I just posted on some stuff on BoingBoing I thought was interesting - since most of it is usually fluff. But there's some cool stuff on the blogs I read, too - stuff I think my readers would be interested in. I've noticed a trend in the articles I've been reading lately. There's some great articles centering on the theme of questioning commonly accepted beliefs.

My left libertarian friends have some especially insightful posts. Brad Spangler talks about the statist errors of the popular anti-immigration movement:

What that means for the Mr. Anastasias of the world is that they are shooting themselves in the foot by supporting immigration restrictions. While legal immigrants would of course mean extra competition in the job market, the wage difference would not be anywhere near so drastic if illegal immigrants could act in the job market without fear of the legal system. Yet that wage difference is what Mr. Anastasia claims to be upset about.

Kevin Carson questions the accepted wisdom that the Nazis' rise to power was the popular movement so commonly depicted, quoting this article:

The elite installed Hitler as Chancellor because they feared that working class power was getting out of hand, and they were desperate to find a political leader who could lead the upper classes in a ruthless war against the working classes. Standard histories of this period, such as William Shirer's classic The Rise and Fall of the Third Reich, describe how this happened.
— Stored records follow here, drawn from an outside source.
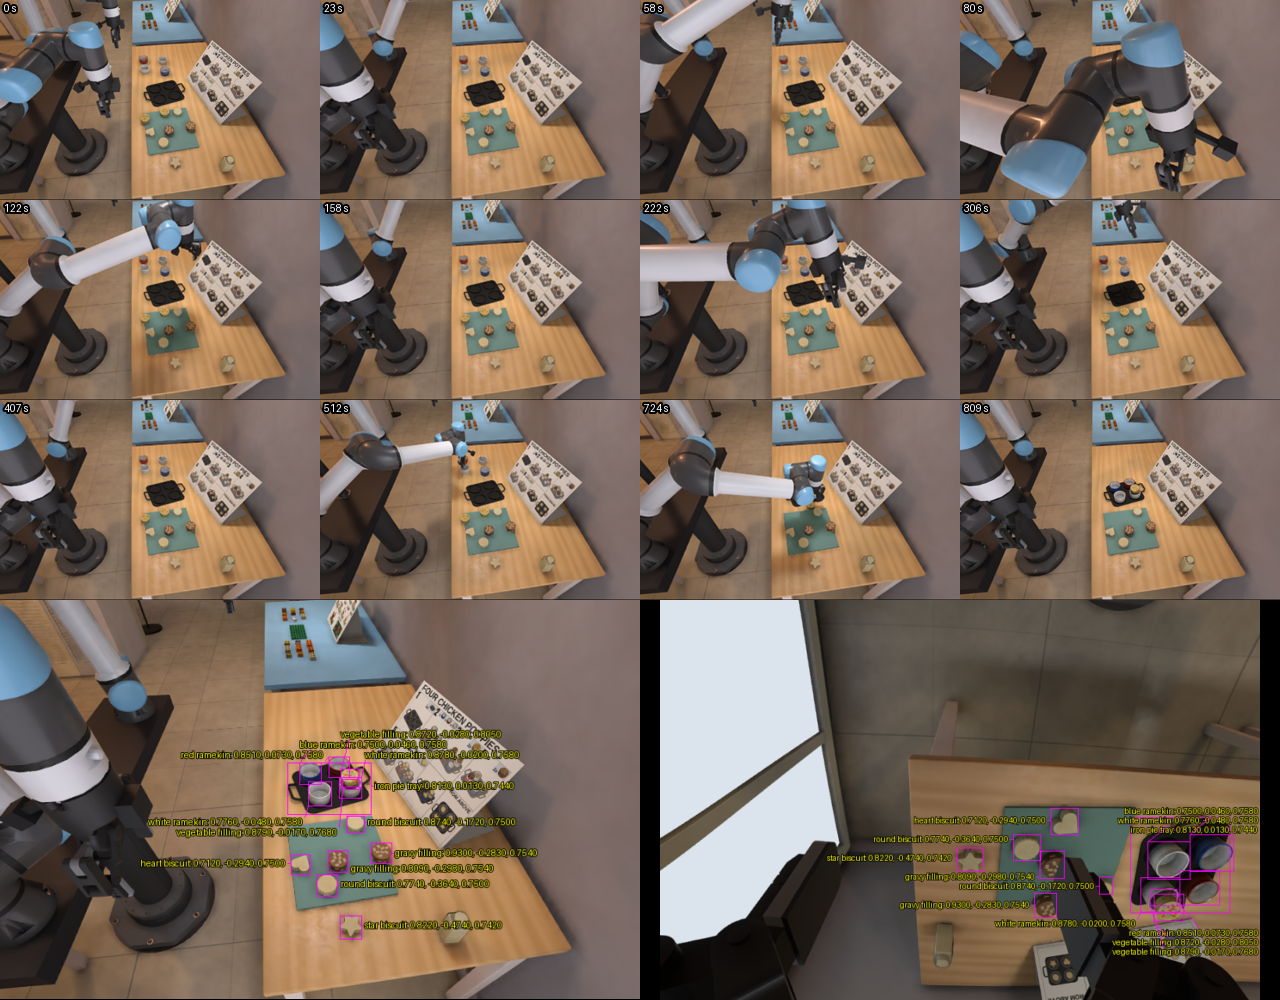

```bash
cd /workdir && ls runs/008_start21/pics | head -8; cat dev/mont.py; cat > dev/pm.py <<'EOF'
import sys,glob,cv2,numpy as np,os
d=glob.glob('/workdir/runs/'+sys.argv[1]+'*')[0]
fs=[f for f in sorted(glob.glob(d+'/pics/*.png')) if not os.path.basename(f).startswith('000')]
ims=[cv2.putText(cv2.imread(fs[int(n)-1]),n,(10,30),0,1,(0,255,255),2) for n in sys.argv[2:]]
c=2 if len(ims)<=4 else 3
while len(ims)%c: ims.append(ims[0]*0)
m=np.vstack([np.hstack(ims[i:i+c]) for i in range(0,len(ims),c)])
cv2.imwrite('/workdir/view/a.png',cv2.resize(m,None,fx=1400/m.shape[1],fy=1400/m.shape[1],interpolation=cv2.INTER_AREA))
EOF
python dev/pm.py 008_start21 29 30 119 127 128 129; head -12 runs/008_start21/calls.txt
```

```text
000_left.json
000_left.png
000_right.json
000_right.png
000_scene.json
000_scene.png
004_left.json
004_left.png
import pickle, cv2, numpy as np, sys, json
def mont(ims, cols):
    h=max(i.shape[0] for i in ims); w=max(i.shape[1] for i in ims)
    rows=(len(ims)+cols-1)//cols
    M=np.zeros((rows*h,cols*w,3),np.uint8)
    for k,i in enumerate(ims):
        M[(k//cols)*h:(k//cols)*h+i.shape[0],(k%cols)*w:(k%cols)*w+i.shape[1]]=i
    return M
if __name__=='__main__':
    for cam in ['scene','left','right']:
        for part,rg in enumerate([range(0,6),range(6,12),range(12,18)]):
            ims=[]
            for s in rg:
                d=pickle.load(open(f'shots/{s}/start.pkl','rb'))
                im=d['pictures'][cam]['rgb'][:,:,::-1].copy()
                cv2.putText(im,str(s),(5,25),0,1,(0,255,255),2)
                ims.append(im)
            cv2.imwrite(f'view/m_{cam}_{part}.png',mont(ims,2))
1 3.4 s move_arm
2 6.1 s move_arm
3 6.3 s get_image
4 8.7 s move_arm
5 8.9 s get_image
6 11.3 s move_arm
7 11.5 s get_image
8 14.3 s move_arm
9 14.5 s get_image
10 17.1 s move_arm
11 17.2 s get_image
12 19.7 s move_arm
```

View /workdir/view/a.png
Every time Germans had a chance to vote for or against Hitler, the great majority voted against him. Hitler ran for President in March, 1932 and got only 30% of the vote; in the run-off election the next month he got only 37%, versus 53% for the incumbent Field Marshal von Hindenburg. Nazi electoral strength peaked on July 31, 1932 when Nazi rhetoric about representing all Germans and not special interest groups lured some voters away from the numerous small, special-interest conservative parties. The Nazis won 230 out of 608 total seats in the Reichstag (parliament). But their main foes, the Social Democratic Party (SDP) and the Communist Party-both of which were led by Marxists and received mainly working class votes-jointly captured 222 seats in the same election. Voting records show that the richer the precinct, the higher the Nazi vote. Working class Germans not only voted against the Nazis, they fought them in the streets.... In the next Reichstag election on Nov 6, 1932 the Nazis lost 34 seats, reducing them to only 196 deputies, while the Social Democratic Party and the Communist Party won a total of 221 seats - 25 more than the Nazis. This was the last free election before Hitler came to power....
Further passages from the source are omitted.